The recently concluded Rugby World Cup in Japan was fairly historic, but seemed to fly under the radar for a lot of Malaysians. No surprise, given that football is regularly ranked as Malaysians’ favourite sport.

Yet, there was so much to enjoy about the tournament, especially if you were Asian.

In a nutshell, it was the first time an Asian nation had hosted it, the first time an Asian country (Japan) made the quarter-finals, it had a global broadcast audience of 400 million — and it took place in the midst of one of the strongest typhoons in history.

It had drama, it had heroes, it had underdogs — all within a span of six weeks.

Plus, there is no other sport in the world where you can watch burly men singing their country’s national anthem as tears are falling down their faces.

And who insist they are fine to play even with two stitches on their forehead and blood dripping down their shirts — unlike some football players who seem to blast off into space the minute they are nudged.

Rugby pundits have long boasted that their game is superior to football. There is a famous saying that goes: “Football is a game for gentlemen played by hooligans, while rugby is a game for hooligans played by gentlemen.”

And yeah, they are pretty much right.

After watching the entire tournament, it became clear what rugby has that football does not. It is something that Malaysia in general probably needs: respect, teamwork, diversity.

In rugby, respect is evident, not only among the players but between the referees and the fans.

In football, it seems the norm for players to get banned for berating the referees and behaving like petulant brats. It seems like no football player, no matter how famous or well known, hasn’t at one point or another been banned for getting snippy with refs.

In contrast, during the Rugby World Cup, when a red card was shown, most players seemed to accept their fate and trudged off the field with little argument.

One particular image comes to mind — that of senior referee Nigel Owens sternly telling off the captains of England and Argentina when their players got into a near brawl over a late tackle. It was quite something to watch two towering, broad-shouldered men meekly listening to Owens, a diminutive, openly gay Welshman.

Owens, whose demeanour can be described as that of “everyone’s disapproving dad”, is acclaimed for reprimanding a player who behaved badly on the field by sternly reminding him that “this is not soccer!”.

Of course the sport is not perfect, and England’s borderline sore-loser behaviour after losing to the eventual champions, South Africa’s Springboks, is a good example of respect straining a little at the seams.

But on the flipside, you had members of Rugby Canada, who after having their match cancelled because of Hurricane Hagibis, didn’t whine or complain but instead used their free afternoon to help clean up the Japanese town of Kamaishi.

England’s coach Eddie Jones probably put it best when he said that you would probably not imagine football superstars Christiano Ronaldo or Lionel Messi doing the same.

Then there is the diversity and teamwork.

Most people tend to think of rugby players as a bunch of no-necked bruisers built like fireplugs. But the reality is very different, and yes, while you do have barrel-chested tanks, you also have firecrackers like Japan’s Kenki Fukuoka and South Africa’s Faf de Klerk, who barely touch 6ft and yet can dodge giants as if their feet had wings.

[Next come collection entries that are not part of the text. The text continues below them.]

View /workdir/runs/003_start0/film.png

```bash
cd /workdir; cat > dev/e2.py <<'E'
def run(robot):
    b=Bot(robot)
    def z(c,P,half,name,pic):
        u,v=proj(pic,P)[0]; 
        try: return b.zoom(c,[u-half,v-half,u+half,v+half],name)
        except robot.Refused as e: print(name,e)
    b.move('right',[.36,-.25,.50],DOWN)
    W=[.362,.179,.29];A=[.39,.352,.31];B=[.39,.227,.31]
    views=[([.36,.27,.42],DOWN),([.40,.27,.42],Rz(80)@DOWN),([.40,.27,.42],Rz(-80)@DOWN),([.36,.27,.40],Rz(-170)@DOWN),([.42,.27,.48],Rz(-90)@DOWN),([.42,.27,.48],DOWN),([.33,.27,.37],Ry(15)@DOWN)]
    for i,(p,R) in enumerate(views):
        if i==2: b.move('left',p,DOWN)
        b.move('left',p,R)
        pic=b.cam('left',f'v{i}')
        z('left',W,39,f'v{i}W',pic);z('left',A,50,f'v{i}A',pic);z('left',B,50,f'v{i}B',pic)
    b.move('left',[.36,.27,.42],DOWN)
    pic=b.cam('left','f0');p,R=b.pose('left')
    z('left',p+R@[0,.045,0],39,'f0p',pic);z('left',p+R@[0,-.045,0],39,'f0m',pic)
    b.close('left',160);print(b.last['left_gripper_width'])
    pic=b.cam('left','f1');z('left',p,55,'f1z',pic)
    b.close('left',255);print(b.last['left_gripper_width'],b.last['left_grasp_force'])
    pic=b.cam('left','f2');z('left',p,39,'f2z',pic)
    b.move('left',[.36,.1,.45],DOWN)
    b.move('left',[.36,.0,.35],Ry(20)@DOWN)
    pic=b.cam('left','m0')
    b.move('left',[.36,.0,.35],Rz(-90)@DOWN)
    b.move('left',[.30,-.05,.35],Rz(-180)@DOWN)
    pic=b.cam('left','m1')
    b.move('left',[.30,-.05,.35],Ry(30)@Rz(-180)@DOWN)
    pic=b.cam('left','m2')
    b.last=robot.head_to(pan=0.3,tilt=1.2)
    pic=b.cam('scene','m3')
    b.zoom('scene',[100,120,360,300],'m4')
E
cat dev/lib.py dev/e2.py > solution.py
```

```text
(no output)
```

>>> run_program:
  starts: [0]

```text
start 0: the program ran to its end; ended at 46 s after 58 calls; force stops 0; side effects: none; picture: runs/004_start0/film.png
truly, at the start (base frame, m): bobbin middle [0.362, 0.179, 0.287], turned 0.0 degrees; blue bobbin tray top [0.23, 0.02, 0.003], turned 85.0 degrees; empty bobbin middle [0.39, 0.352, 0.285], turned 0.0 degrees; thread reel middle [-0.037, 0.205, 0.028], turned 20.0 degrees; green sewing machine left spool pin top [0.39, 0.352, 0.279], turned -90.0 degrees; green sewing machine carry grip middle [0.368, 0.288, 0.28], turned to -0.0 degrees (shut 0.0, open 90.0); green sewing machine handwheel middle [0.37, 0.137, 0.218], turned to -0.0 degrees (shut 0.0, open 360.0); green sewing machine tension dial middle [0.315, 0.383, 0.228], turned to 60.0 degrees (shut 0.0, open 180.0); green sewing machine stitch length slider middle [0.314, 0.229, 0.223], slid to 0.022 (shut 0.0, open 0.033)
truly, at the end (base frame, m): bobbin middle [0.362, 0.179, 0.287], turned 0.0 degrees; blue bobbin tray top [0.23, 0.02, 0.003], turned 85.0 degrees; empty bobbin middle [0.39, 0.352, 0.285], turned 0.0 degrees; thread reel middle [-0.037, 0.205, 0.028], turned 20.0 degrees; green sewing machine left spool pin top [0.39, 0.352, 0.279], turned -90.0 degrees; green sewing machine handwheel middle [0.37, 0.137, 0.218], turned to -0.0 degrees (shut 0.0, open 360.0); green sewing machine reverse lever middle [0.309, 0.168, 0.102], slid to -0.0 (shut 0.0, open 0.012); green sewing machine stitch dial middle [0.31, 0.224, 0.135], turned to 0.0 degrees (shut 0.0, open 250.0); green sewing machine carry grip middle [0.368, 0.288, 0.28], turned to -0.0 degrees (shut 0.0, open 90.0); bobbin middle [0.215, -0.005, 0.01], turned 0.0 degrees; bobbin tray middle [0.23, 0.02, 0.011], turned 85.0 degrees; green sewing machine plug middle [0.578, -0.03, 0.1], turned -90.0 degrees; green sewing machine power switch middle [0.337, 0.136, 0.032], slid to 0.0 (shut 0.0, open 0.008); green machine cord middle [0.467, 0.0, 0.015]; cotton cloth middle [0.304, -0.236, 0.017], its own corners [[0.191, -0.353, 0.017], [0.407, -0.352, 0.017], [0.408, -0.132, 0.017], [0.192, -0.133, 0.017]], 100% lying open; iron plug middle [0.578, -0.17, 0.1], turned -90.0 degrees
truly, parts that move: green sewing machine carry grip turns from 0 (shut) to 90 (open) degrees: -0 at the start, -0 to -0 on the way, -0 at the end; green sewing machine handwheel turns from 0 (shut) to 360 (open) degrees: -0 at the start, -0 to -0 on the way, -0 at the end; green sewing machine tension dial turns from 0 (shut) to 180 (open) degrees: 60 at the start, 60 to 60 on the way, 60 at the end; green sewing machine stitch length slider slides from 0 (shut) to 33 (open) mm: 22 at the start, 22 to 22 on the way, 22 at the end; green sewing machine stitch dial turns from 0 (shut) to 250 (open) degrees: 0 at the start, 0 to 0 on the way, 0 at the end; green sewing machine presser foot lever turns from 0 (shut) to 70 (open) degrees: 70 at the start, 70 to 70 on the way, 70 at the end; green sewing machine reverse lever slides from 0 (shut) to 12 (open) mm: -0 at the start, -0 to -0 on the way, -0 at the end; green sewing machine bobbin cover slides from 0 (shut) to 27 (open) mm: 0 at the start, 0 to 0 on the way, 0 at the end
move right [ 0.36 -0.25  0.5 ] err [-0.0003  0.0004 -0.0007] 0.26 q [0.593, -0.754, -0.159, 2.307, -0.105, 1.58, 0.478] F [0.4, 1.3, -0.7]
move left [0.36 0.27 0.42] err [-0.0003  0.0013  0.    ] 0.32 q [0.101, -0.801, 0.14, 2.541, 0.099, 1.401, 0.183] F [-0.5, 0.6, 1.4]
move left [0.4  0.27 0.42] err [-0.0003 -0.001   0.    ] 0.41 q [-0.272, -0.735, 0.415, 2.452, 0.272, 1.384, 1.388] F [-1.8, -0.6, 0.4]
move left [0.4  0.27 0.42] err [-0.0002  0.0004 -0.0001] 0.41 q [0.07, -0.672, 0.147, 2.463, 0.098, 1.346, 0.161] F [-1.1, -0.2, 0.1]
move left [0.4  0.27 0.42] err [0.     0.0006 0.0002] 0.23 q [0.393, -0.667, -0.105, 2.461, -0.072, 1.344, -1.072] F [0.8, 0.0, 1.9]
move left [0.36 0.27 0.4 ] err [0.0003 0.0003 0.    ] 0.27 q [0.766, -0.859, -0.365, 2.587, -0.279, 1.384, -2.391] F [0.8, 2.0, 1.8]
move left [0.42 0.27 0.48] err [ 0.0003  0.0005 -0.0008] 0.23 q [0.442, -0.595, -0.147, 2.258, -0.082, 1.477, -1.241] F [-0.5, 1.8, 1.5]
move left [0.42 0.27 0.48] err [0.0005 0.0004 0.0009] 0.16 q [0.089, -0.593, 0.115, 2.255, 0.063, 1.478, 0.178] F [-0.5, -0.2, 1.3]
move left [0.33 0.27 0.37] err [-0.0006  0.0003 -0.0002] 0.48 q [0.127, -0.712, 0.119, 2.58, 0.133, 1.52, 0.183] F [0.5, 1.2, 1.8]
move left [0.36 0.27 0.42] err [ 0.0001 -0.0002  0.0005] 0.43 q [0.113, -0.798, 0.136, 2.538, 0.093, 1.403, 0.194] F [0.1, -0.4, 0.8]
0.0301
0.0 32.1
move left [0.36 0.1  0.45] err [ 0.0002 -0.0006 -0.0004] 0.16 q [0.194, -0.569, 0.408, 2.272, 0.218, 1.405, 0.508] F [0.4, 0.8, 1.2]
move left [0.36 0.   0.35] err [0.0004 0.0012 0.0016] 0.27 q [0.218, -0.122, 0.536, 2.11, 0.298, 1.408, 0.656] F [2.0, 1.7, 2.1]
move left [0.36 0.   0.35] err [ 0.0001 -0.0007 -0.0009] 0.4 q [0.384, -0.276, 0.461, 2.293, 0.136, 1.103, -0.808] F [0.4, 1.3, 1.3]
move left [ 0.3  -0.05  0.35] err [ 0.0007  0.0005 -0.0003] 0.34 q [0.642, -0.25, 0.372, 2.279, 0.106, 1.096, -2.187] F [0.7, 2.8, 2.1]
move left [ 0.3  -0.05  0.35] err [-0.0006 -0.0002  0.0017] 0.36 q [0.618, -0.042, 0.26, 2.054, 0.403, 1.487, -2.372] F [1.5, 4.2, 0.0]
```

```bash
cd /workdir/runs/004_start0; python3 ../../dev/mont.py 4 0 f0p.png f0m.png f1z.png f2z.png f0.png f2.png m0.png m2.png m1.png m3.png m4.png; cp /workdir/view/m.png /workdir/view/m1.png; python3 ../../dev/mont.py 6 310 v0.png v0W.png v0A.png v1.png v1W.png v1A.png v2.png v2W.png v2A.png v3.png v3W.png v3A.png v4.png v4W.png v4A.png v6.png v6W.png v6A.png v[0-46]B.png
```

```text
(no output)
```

Also, compared to football where a lot of importance is placed on big-name stars, scoring in rugby is very much a team effort. An article, “Three lessons Japan’s Rugby World Cup can teach us about leadership”, published on the World Economic Forum website, points out that unlike other sport where coaches make the calls, a rugby coach’s job is to bring the team to a point where they can adapt and make decisions themselves on the field, in the moment.

It was a brilliant tournament with plenty to show, but in the end, it was the little things that really stood out. How each team bowed to all four sides of the stadium, win or lose, players encouraging and helping each other, regardless of what jersey they wore and fans that sported the colours of all the teams with not a care for nationality.

So yes, in comparison to the open hostility football fans seem to have for rival teams, rugby seems a sport more worthy of devotion. In a country where everything seems to upset and divide people, the best course of action may be to have it out, but still respect each other when the whistle blows.

Four years have never felt so long.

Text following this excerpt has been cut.